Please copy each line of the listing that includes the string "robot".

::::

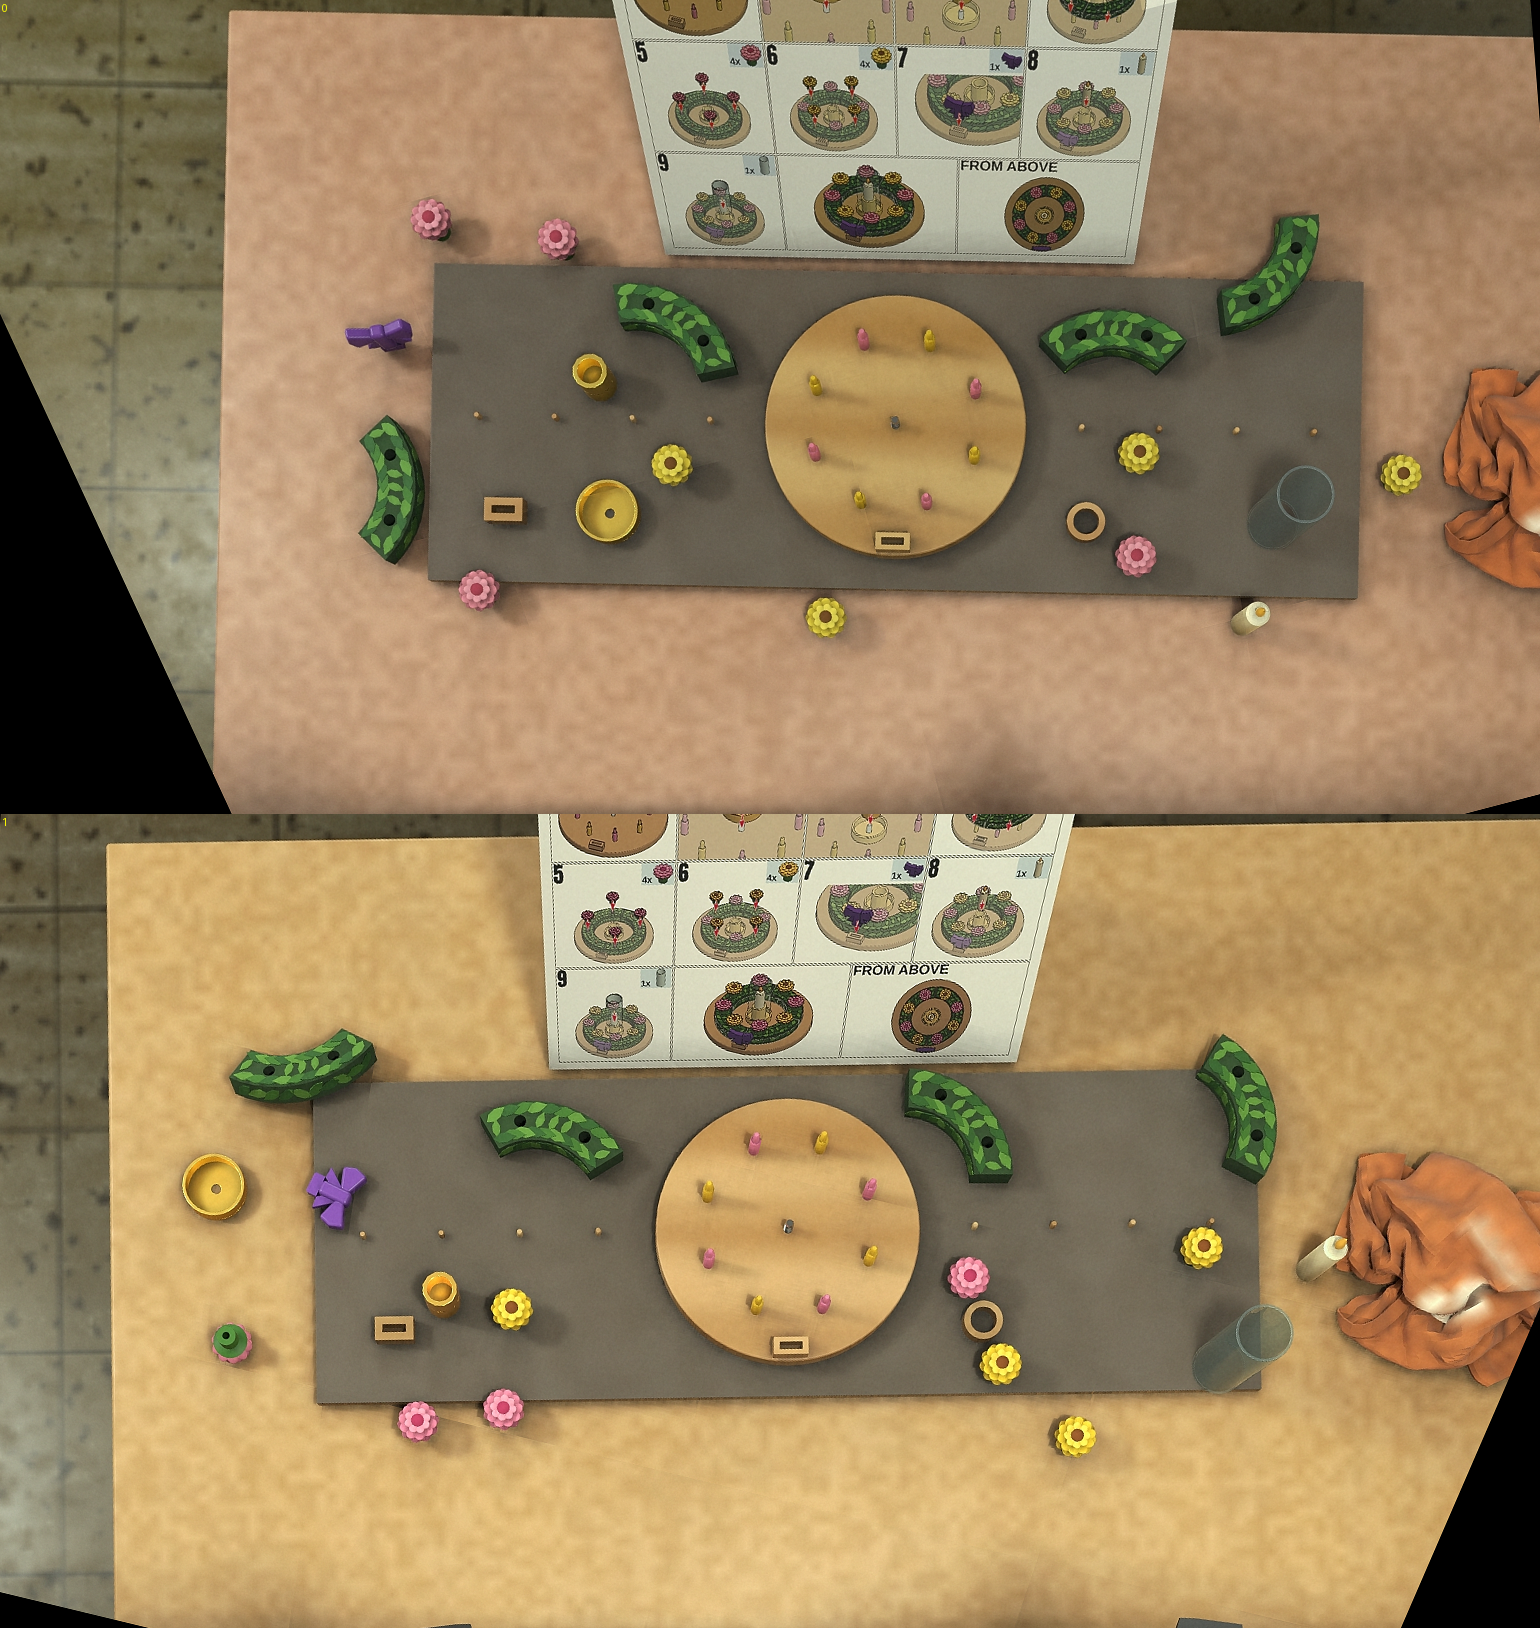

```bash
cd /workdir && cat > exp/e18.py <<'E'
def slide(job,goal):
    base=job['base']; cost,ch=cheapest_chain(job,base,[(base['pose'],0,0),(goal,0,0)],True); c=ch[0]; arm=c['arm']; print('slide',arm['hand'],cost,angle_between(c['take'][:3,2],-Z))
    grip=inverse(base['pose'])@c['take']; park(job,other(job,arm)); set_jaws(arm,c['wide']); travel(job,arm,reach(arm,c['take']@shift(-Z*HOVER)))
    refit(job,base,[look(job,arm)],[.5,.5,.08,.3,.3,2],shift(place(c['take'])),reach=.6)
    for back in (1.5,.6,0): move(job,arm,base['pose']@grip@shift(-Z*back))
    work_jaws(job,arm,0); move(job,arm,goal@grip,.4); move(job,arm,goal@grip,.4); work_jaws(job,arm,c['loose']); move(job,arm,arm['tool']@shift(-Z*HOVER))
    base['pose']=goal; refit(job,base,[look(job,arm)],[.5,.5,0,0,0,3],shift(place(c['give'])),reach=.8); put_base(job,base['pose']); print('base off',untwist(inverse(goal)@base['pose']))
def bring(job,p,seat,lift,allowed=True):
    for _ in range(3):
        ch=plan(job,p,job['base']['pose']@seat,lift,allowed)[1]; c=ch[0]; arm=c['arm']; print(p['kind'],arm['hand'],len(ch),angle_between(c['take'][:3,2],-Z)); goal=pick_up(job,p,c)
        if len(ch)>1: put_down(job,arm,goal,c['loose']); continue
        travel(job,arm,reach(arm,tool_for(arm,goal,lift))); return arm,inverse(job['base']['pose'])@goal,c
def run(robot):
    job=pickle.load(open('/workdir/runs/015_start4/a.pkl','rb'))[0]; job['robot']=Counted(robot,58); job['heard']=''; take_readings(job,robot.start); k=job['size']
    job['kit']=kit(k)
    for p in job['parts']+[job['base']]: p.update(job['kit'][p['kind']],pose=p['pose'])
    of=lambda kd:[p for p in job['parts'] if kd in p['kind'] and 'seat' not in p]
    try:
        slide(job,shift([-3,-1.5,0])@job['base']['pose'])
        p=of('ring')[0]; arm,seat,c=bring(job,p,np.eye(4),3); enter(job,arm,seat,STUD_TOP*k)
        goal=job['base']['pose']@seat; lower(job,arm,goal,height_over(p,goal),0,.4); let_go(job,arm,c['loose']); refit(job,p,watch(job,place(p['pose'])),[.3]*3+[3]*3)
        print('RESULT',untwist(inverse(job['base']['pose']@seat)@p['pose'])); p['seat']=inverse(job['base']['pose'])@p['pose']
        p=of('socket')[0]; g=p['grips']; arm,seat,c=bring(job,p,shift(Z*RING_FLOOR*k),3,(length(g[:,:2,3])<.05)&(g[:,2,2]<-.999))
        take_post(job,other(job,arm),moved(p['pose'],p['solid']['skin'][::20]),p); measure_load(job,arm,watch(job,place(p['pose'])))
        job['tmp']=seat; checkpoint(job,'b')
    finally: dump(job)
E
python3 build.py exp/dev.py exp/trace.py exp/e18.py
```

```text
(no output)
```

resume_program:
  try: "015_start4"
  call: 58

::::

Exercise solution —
def run(robot):
    job=pickle.load(open('/workdir/runs/015_start4/a.pkl','rb'))[0]; job['robot']=Counted(robot,58); job['heard']=''; take_readings(job,robot.start); k=job['size']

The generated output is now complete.